Elon Musk: “I will resign as CEO” of Twitter

Elon Musk respects Twitter’s users’ edict, it seems. Musk tweeted on Tuesday that he will step down as head of Twitter once he finds a suitable replacement. Twitter owner poll follows Published Sunday Where he asked users if he should step down as chairman of Twitter. More than 57% voted in favor of Musk’s resignation.

“I will resign as CEO as soon as I find someone stupid enough to take the job!” musk chirp to 112.5 million followers on Tuesday. “After that, I will just run the software and server teams.”

More than 17.5 million people voted in Musk’s poll.
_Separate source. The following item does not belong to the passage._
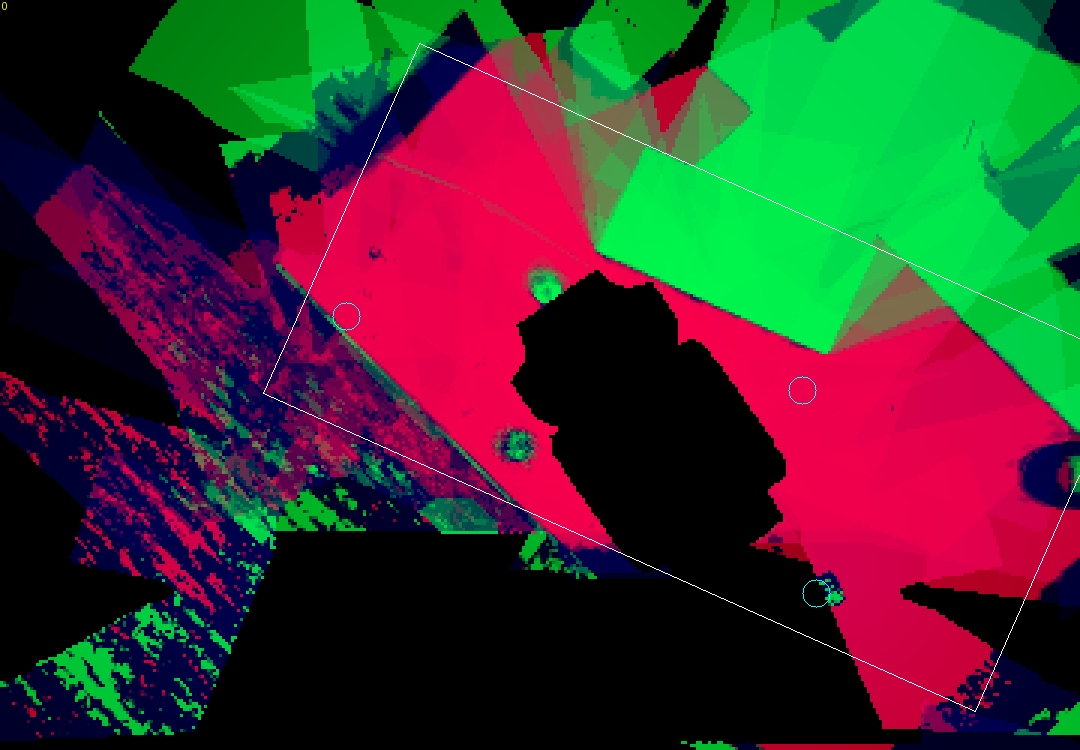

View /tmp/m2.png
Twitter as a whole had about 238 million daily users at the end of June.

The billionaire, who is also the chairman of automaker Tesla and rocket maker SpaceX, has a history of reversing decisions soon after they are announced or implemented.

The sudden announcement of his intention to step down from the top job at the embattled social network comes nearly two months after Musk seized power. Under his leadership, Twitter faced mass layoffs, lawsuits from former employees, downturns in spending from advertisers, abrupt policy changes and international outrage after it suspended journalists and other high-profile users. Before Musk closed the deal to buy Twitter In October, it was reported that he was only planning to become CEO for a few months before handing over the reins.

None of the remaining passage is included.